Looking back, I see myself as being near the verge of insanity. I couldn't feel like that now; there is, as it were, a transparent barrier between myself and strong emotion. I feel what is correct for me to feel; I go through the necessary motions. But I cannot delude myself that I care. I wouldn't say that I was dead; simply that I have begun to die. I have realised, you might say, that I have, at the most, only another sixty years to live. I'm not actively unhappy and I'm not afraid of death, but I'm not alive in the way that I was that evening I quarrelled with Alice. I look back at that raw young man sitting miserable in the pub with a feeling of genuine regret; I wouldn't, even if I could, change places with him, but he was indisputably a better person than the smooth character I am now, after ten years of getting almost everything that I ever wanted. I know the name he'd give me; the Successful Zombie.

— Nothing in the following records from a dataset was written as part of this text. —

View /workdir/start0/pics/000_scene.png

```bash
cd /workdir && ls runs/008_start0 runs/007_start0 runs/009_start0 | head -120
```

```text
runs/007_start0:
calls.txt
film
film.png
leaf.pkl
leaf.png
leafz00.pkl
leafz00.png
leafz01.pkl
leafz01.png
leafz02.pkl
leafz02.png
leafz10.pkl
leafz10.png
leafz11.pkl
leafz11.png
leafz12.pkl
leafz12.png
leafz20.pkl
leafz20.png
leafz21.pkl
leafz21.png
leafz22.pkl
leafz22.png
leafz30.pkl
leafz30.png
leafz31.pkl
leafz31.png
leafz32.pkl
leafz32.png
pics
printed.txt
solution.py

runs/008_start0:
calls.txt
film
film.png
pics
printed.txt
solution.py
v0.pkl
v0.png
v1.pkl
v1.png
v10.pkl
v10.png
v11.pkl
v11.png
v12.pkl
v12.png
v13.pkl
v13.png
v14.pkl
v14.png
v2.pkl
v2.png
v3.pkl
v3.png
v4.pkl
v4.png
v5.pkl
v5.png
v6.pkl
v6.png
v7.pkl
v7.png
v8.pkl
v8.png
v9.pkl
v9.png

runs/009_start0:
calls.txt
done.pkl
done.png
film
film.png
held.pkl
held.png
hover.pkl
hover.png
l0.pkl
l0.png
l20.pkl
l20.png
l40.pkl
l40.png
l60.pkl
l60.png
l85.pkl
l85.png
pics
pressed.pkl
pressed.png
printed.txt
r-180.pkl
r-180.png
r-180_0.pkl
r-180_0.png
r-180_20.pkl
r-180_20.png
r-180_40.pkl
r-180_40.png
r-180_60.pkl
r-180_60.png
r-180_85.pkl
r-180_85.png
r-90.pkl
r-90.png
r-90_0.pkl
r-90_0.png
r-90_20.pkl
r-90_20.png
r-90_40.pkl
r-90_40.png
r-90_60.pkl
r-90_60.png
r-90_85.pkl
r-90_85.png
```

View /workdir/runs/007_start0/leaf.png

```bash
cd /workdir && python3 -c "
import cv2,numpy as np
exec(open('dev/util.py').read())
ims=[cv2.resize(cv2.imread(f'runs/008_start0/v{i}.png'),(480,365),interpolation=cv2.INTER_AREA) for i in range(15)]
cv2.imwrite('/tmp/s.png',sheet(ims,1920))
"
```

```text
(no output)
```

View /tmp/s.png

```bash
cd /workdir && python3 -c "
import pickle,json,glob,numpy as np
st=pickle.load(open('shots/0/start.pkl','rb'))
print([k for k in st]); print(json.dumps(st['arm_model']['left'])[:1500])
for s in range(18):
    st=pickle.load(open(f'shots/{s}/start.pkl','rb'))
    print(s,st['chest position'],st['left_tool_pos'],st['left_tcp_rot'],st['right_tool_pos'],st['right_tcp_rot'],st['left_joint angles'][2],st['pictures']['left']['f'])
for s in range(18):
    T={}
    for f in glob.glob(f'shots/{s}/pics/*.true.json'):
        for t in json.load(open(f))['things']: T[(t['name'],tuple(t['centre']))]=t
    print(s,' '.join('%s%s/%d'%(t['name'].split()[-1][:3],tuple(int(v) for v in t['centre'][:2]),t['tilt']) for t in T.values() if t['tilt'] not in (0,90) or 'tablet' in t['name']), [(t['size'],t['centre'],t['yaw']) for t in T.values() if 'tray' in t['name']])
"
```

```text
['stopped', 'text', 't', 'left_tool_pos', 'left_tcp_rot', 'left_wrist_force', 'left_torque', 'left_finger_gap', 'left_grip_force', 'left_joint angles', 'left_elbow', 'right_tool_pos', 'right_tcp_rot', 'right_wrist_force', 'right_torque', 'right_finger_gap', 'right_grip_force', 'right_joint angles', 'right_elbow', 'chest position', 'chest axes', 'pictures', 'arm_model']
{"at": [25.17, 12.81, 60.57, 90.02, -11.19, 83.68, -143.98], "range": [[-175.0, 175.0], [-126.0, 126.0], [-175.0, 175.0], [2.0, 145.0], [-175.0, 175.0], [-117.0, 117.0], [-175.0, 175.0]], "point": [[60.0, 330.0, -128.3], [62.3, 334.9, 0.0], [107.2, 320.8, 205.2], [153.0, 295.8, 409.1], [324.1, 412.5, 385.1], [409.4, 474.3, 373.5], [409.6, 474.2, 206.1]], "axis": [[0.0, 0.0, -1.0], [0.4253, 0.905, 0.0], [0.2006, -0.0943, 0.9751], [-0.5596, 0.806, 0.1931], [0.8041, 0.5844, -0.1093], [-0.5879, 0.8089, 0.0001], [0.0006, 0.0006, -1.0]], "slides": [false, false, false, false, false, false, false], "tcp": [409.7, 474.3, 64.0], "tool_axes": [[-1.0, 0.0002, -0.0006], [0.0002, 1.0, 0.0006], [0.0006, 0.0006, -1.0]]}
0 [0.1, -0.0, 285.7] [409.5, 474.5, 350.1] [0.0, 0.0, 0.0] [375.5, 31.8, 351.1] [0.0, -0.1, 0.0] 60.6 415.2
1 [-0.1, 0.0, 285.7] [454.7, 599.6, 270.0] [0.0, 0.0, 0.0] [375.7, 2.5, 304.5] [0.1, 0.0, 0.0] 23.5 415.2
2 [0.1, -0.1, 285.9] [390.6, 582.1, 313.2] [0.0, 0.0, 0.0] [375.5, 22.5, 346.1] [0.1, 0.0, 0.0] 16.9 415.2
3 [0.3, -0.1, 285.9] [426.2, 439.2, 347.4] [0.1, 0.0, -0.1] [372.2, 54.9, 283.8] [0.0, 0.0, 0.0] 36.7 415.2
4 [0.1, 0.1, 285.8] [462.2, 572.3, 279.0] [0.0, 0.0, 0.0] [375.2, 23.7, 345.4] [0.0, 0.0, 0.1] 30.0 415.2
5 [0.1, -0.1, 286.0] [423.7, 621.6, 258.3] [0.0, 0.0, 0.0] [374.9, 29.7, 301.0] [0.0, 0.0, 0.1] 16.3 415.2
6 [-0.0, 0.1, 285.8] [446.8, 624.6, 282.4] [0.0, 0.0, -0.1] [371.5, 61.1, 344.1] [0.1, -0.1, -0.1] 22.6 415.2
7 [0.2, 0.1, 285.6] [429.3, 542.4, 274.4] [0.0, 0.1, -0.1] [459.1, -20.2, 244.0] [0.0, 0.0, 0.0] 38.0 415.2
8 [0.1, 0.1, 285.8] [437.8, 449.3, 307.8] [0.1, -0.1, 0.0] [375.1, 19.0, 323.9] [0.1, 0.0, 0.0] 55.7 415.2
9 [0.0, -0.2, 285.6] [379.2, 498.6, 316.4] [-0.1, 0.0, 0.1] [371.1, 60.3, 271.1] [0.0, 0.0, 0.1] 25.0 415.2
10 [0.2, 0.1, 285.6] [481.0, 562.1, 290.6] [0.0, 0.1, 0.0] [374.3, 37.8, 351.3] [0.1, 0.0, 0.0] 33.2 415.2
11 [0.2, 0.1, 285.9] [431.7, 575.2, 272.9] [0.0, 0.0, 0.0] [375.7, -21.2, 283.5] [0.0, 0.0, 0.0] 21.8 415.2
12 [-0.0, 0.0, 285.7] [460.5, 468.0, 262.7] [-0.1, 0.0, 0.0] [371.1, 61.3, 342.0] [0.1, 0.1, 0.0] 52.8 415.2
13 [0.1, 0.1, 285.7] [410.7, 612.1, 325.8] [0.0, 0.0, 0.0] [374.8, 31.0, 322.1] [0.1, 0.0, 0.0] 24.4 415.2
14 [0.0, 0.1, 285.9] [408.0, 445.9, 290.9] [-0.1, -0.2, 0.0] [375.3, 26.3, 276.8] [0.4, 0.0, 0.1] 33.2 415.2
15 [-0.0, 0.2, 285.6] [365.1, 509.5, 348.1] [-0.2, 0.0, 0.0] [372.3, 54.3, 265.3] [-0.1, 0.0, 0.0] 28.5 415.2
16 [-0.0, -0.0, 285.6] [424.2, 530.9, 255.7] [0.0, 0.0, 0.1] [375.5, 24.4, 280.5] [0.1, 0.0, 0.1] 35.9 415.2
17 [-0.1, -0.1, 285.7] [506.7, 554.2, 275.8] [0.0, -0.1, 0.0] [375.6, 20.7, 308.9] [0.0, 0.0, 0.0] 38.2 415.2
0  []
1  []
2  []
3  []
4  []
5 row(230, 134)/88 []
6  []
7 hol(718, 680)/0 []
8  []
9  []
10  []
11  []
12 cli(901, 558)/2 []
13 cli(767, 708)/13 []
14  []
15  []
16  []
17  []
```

I don't of course care whether that young man looking at the theatre bill was wiser or kinder or more innocent than the Successful Zombie. But he was of a higher quality; he could feel more, he could take more strain. Of a higher quality, that is, if one accepts that a human being is meant to have certain emotions, to be affected strongly by all that happens to him, to live among the people around him. I don't mean that one has to love people, but simply that one ought to care. I'm like a brand-new Cadillac in a poor industrial area, insulated by steel and glass and air-conditioning from the people outside, from the rain and the cold and the shivering ailing bodies. I don't wish to be like the people outside, I don't even wish that I had some weakness, some foolishness to immobilise me among the envious coolie faces, to let in the rain and the smell of defeat. But I sometimes wish that I wished it.

What has happened to me is exactly what I willed to happen. I am my own draughtsman. Destiny, force of events, fate, good or bad fortune - all that battered repertory company can be thrown right out of my story, left to starve without a moment's recognition. But somewhere along the line - somewhere along the assembly line, which is what the phrase means - I could have been a different person. What has happened to my emotions is as fantastic as what happens to steel in an American car; steel should always be true to its own nature, always have a certain angularity and heaviness and not be plastic and lacquered; and the basic feelings should be angular and heavy too. I suppose that I had my chance to be a real person. "You're always in contact," Alice said to me once. "You're there as a person, you're warm and human. It's as though everyone else were wearing rubber gloves." She couldn't say that now.